Buena Vista Ave is modern day Harding Hwy/US Route 40. I didn't realize the road kept the name into Hamilton Township. Does anyone know if the entire stretch of US40 between Mays Landing and Buena was called Buena Vista Ave? It was my understanding that roadway didn't extend that far before it was rebuilt as US40 in the 1920s.BKNJ
Bucky, Route 40 was laid out at 3-rods wide between Downstown and May Landing in 1817 (Gloucester County Book B, Page 207). The old Egg Harbour/Cohansey trail was its predecessor. The name Buena Vista Avenue was used on the 1870 Landisville survey, a proposed county seat for a new county to be named after Vineland's founder. It is my understanding that Buena Vista Avenue was unimproved until 1908. That year Richland General Store opened and the center of the village commerce began to move away from the West Jersey Railroad and to the newly graveled road. Before that Buena Vista Avenue was impassible in winter thaw and in rainy seasons. Richland farmers with horse teams were called out to rescue mired wagons and on occasion a newfangled automobile.
Various ethnic settlements between Buena and Mays Landing were laid out as railroad enterprises so Buena Vista Avenue was of secondary importance but listed on survey maps. Those settlements, respectively, included: New Rome (Sicilian), Richland (Welsh, originally Deerton), Ruskville (Jewish), Mizpah (Jewish), and Edwina (Jewish). The "Buena Vista" referred to the tavern (name changes something like Campbell's to Veal's to Hamilton's to Campbell's to Buena Vista to Midway Inn).

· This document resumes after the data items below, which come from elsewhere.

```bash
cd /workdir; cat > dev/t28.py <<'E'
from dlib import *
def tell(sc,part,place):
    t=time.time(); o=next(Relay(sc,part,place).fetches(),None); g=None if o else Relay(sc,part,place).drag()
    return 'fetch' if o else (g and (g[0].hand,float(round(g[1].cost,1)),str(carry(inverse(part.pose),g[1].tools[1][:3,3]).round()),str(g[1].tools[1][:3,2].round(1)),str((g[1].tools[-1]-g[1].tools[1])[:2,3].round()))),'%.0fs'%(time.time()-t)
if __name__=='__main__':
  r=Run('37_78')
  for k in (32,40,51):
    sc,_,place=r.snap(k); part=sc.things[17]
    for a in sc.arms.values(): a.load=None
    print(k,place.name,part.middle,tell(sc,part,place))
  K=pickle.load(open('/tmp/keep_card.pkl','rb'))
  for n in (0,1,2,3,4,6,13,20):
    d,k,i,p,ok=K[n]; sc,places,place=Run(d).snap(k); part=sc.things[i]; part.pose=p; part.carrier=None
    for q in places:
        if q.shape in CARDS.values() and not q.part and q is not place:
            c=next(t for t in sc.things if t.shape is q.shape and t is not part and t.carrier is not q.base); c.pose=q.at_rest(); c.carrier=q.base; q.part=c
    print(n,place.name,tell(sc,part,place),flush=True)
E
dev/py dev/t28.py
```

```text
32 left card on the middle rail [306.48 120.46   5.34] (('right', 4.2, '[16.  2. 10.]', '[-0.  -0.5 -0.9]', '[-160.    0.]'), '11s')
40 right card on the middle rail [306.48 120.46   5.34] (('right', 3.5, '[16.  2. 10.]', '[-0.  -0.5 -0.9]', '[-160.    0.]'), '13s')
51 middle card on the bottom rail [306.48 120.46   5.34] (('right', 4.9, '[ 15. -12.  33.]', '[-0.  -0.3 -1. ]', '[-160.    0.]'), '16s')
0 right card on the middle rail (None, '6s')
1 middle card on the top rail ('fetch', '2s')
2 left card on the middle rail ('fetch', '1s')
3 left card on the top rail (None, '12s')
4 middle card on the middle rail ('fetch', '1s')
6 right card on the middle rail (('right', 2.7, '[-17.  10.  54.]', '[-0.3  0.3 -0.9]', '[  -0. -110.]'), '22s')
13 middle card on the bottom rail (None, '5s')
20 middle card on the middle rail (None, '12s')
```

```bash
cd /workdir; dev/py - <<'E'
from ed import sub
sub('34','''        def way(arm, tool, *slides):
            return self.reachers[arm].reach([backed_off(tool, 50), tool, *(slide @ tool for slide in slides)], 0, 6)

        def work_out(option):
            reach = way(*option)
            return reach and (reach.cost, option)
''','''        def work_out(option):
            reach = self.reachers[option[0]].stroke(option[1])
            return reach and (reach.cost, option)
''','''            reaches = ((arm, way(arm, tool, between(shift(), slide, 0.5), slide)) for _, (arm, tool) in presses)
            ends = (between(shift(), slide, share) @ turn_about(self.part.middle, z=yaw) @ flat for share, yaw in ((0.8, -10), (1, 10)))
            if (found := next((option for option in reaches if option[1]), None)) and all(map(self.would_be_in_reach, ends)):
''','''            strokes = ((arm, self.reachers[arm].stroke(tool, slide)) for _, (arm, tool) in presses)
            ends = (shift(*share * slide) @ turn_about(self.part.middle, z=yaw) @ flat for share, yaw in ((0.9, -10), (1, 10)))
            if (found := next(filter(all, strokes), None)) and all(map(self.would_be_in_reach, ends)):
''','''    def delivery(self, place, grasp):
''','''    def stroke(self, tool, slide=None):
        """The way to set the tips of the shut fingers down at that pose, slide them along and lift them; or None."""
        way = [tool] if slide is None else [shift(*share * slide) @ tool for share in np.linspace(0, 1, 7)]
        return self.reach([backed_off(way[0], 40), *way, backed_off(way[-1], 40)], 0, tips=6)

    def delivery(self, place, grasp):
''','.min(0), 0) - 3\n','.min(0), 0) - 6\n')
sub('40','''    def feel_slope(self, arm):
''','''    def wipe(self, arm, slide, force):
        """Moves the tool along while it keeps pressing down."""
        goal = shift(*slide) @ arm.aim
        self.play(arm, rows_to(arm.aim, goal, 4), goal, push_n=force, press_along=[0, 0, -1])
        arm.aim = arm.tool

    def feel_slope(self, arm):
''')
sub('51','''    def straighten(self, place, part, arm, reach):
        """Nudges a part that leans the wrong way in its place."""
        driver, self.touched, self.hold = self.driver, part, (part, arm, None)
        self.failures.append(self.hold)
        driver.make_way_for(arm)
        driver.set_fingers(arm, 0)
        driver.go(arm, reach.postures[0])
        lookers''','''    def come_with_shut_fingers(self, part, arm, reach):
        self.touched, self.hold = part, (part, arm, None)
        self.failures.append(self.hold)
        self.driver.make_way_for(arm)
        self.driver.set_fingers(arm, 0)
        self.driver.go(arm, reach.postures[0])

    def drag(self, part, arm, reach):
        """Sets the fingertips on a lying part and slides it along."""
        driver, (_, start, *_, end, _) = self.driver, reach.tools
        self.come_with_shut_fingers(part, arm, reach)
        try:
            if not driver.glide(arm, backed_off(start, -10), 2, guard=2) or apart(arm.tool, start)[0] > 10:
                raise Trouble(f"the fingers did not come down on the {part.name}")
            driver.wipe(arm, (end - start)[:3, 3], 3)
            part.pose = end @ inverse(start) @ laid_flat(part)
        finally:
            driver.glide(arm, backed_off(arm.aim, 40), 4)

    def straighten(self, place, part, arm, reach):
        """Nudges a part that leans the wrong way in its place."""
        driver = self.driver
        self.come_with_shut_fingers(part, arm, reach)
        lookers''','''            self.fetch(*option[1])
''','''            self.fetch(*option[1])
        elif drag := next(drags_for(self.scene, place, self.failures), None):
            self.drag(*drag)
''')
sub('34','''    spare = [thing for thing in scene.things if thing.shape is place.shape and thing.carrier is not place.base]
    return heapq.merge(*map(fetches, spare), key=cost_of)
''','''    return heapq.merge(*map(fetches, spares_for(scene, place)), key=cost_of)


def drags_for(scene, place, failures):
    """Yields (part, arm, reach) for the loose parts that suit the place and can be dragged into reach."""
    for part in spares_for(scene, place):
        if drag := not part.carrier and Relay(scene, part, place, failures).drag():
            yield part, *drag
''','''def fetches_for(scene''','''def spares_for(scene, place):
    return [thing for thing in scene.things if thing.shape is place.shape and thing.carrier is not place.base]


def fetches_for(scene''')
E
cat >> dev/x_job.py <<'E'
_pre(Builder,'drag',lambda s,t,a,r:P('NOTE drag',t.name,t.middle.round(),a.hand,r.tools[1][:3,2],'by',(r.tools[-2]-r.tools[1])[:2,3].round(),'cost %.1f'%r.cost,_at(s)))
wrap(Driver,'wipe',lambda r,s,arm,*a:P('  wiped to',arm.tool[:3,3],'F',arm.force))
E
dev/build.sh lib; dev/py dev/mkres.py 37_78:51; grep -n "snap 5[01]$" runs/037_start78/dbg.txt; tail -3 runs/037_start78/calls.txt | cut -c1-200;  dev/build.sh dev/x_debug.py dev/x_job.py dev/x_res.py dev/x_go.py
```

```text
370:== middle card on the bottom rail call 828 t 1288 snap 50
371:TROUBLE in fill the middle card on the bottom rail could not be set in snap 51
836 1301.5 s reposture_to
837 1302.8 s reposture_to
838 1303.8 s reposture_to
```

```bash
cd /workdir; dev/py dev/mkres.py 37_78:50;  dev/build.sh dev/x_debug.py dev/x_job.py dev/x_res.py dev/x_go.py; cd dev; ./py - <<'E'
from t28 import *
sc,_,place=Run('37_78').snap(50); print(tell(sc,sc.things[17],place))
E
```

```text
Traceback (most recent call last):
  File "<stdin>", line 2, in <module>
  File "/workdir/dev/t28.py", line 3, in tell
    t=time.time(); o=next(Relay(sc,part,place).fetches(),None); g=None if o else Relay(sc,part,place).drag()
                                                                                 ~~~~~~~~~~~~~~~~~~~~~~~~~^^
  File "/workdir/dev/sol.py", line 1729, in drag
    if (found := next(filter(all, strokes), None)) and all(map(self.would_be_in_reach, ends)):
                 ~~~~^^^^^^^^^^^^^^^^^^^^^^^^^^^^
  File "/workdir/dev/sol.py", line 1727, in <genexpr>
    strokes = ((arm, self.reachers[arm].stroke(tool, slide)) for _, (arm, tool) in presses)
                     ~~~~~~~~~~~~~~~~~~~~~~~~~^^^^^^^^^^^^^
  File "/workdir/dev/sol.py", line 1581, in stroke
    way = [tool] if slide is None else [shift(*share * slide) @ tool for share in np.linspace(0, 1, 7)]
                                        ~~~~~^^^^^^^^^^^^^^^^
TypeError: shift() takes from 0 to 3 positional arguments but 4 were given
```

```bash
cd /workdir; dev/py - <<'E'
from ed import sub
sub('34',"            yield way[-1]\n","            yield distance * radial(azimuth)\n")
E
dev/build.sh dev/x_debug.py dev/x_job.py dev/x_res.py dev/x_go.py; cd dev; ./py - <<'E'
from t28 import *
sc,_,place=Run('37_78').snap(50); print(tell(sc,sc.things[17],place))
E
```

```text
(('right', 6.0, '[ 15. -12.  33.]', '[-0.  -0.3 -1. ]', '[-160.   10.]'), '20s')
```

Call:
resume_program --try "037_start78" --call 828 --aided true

When purchased by Cake in 1848, the tavern was renamed the Buena Vista after the 1847 Mexican War battle victory. Outnumbered, we whopped the Spanish, and refused to honor it with a Spanish pronunciation. Both the tavern and the hamlet were known as Buena Vista, and was the political center of the area. This curious pronunciation (
Byoó·na) is the same with other Buena Vistas of the time (
e.g., Cumberland County "Buena Vista" near Greenwich, NJ; VA; CO).
There is much confusion with Campbell's Tavern's past, and I suspect the original establishment may have actually begun at Archibald Campbell, Senior's eighteenth century cabin located about a half-mile east of the Midway at the intersection of the original Cohansey and Tuckahoe trail intersection (near today's Tuckahoe and Union Roads). That cabin is described in the October 12, 1907 edition of
Valley Ventura:
Also read about the Buena Powder Charcoal Mill (October 05, 1907), built about the time of the 1817 road improvement. I suspect the post log cabin Campbell's tavern and its associated charcoal works are c.1817.